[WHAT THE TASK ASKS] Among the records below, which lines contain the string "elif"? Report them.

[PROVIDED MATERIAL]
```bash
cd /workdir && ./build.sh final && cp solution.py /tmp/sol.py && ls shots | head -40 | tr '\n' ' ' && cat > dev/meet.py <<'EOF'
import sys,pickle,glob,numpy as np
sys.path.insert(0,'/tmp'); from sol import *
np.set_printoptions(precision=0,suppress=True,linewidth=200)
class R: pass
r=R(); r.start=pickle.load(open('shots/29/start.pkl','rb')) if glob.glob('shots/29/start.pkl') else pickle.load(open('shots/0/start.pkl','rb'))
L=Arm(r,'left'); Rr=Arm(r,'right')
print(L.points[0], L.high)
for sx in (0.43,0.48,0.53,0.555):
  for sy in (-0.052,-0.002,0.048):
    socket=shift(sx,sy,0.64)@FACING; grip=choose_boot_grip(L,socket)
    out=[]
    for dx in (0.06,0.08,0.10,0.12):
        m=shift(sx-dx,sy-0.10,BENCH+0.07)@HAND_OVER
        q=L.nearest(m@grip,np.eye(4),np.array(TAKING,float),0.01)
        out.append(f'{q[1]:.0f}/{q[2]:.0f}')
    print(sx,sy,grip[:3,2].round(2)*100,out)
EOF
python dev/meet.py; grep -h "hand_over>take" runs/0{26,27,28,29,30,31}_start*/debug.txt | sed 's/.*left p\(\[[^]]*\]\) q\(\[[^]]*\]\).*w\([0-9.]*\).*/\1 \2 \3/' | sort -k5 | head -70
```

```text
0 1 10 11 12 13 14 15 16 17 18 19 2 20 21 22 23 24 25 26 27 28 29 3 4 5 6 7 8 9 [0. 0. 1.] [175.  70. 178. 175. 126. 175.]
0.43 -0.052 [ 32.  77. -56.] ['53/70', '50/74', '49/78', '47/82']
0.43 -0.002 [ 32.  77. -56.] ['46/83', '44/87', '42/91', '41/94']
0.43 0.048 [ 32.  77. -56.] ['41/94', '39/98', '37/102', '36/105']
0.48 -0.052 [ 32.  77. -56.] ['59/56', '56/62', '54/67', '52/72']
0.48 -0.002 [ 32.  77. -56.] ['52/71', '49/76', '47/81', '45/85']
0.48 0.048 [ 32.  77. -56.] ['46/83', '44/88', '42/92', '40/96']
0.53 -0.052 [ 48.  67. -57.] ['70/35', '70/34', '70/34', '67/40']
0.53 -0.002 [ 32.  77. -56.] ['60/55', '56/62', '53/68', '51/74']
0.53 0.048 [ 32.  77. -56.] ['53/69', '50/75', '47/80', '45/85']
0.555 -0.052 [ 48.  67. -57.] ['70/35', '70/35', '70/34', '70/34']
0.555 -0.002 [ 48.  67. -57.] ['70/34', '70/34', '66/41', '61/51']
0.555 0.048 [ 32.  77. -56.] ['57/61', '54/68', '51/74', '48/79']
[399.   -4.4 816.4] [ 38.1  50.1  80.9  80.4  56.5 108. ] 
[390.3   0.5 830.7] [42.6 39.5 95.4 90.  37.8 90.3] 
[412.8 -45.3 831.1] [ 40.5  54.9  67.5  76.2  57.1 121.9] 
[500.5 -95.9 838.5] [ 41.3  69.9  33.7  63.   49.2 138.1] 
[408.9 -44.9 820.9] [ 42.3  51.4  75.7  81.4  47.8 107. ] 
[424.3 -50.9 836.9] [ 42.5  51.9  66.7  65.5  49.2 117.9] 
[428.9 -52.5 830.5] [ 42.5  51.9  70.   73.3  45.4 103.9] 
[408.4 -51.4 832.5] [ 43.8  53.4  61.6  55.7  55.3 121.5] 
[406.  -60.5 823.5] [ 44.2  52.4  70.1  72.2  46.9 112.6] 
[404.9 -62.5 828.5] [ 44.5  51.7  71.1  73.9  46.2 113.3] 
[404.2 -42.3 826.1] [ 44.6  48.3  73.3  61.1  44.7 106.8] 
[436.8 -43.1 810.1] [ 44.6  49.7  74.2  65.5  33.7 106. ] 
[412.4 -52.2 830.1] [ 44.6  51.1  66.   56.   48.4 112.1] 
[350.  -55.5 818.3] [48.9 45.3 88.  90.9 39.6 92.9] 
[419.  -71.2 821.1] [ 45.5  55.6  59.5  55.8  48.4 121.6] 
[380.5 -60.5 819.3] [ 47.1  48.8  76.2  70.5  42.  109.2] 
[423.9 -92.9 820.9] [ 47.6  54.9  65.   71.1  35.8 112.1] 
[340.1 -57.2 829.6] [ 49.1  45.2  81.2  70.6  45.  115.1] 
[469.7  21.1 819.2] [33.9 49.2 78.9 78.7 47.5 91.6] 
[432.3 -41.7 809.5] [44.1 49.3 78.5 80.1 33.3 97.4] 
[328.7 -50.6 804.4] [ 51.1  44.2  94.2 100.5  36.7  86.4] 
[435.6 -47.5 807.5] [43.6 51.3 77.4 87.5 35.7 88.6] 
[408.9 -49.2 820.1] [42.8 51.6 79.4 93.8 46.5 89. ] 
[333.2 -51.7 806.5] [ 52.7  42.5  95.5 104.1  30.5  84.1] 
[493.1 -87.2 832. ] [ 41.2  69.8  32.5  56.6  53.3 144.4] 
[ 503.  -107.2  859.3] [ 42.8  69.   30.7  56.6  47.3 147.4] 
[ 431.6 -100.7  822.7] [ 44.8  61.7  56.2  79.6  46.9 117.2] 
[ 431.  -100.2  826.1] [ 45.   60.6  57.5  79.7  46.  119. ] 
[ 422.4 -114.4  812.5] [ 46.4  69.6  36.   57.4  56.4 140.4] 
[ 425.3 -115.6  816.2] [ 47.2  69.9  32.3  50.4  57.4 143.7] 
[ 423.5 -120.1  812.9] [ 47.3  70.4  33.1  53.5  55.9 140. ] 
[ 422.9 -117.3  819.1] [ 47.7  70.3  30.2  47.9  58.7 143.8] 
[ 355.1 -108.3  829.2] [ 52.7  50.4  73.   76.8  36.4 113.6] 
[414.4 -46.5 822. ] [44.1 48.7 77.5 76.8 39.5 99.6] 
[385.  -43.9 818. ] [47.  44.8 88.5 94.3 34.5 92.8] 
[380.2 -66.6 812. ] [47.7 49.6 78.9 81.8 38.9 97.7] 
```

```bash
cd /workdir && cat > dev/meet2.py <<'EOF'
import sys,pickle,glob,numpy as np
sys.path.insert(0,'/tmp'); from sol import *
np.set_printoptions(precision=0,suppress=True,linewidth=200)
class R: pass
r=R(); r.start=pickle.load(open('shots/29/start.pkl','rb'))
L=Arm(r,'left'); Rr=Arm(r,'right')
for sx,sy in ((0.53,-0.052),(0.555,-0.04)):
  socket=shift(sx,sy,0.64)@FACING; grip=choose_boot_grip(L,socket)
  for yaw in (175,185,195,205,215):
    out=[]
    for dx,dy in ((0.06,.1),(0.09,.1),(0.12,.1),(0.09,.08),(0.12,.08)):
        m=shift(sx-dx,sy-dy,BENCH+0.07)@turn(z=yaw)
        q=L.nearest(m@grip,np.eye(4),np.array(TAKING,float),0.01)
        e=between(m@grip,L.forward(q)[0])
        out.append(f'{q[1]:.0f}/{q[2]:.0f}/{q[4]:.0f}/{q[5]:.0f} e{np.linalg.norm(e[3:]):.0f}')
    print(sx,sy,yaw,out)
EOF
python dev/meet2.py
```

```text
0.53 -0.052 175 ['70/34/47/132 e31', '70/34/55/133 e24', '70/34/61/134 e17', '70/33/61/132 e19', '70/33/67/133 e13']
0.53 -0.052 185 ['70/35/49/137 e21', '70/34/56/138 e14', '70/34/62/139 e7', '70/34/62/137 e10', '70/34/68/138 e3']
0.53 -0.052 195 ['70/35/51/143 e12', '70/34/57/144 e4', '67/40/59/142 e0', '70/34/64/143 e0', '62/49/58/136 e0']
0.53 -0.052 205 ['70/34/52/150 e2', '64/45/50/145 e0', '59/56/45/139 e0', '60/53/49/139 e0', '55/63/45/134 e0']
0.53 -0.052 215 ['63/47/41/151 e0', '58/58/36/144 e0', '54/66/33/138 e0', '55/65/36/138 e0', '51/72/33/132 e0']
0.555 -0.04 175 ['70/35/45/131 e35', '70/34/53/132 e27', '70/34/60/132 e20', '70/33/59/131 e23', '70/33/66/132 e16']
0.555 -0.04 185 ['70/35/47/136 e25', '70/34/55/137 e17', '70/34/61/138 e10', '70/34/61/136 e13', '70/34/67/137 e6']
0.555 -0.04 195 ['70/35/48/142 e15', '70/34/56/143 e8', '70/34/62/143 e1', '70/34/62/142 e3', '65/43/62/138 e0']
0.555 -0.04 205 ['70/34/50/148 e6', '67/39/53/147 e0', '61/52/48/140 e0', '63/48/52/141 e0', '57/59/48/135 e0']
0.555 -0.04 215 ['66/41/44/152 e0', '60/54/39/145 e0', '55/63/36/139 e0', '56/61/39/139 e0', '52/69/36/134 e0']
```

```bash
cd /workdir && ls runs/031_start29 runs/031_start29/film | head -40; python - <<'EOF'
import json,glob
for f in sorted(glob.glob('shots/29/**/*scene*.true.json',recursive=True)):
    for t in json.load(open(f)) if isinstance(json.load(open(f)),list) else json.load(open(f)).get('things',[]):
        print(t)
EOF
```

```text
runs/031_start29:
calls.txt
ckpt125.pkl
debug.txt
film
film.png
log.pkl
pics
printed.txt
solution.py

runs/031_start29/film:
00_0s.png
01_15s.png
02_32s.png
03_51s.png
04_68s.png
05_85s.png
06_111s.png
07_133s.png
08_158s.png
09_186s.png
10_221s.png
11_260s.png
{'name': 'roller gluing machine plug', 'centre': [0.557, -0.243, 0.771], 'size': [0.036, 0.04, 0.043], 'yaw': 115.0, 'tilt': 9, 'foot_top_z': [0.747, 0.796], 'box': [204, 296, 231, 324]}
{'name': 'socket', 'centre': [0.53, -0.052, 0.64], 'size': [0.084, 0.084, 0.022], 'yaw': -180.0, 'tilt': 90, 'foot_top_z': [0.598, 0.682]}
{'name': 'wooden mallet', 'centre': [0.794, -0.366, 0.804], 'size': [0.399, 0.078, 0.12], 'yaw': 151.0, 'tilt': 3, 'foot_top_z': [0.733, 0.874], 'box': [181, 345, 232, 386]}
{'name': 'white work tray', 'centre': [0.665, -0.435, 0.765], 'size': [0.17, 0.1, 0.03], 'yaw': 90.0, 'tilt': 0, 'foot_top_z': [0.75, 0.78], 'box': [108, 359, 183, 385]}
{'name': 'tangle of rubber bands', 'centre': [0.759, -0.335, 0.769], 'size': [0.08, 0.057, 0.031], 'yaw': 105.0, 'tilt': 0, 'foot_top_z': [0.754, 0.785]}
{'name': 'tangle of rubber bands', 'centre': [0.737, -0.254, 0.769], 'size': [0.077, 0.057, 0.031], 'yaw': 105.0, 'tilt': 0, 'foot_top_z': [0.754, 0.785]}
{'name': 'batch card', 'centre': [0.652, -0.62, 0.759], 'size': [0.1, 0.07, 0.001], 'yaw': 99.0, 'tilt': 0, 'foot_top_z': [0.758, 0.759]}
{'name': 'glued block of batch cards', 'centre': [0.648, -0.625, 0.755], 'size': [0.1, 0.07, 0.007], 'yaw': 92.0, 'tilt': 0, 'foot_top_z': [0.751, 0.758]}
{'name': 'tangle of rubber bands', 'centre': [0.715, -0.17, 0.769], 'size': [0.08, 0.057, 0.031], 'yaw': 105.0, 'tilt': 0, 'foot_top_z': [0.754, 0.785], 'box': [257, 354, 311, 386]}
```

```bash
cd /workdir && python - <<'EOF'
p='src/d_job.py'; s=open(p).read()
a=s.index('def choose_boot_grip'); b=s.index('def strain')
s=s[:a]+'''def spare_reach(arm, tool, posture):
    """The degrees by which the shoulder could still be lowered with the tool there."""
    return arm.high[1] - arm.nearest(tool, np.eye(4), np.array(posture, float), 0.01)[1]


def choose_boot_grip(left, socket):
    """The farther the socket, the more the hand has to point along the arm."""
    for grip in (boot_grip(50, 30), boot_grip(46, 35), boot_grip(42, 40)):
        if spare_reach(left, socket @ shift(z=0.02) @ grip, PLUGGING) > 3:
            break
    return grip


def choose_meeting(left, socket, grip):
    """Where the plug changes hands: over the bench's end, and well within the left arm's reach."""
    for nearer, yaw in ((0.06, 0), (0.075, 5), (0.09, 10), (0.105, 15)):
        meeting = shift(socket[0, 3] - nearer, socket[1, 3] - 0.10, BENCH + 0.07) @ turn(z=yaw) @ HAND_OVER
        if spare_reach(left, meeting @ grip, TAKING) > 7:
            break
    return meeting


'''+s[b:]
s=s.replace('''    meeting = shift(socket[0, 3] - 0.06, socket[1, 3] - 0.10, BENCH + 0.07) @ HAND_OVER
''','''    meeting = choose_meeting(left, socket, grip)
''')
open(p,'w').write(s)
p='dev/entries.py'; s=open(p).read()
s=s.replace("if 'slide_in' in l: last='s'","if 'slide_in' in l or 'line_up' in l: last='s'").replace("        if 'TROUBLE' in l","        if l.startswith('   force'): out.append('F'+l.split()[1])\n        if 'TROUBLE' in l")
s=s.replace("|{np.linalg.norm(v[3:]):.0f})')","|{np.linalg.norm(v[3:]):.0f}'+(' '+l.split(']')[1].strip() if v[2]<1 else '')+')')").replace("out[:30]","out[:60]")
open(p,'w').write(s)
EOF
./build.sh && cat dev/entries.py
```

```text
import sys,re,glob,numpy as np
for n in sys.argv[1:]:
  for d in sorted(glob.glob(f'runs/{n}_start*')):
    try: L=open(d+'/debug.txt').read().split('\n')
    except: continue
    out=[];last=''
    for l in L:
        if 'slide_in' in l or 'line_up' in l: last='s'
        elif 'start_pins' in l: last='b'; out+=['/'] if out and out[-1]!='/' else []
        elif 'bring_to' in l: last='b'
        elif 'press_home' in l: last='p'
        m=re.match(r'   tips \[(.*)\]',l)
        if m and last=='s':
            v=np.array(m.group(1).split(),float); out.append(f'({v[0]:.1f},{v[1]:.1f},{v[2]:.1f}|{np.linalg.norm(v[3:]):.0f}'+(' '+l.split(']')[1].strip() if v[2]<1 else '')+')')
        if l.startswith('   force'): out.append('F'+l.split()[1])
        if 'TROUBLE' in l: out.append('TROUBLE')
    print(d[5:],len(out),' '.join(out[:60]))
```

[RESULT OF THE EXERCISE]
        elif 'start_pins' in l: last='b'; out+=['/'] if out and out[-1]!='/' else []
        elif 'bring_to' in l: last='b'
        elif 'press_home' in l: last='p'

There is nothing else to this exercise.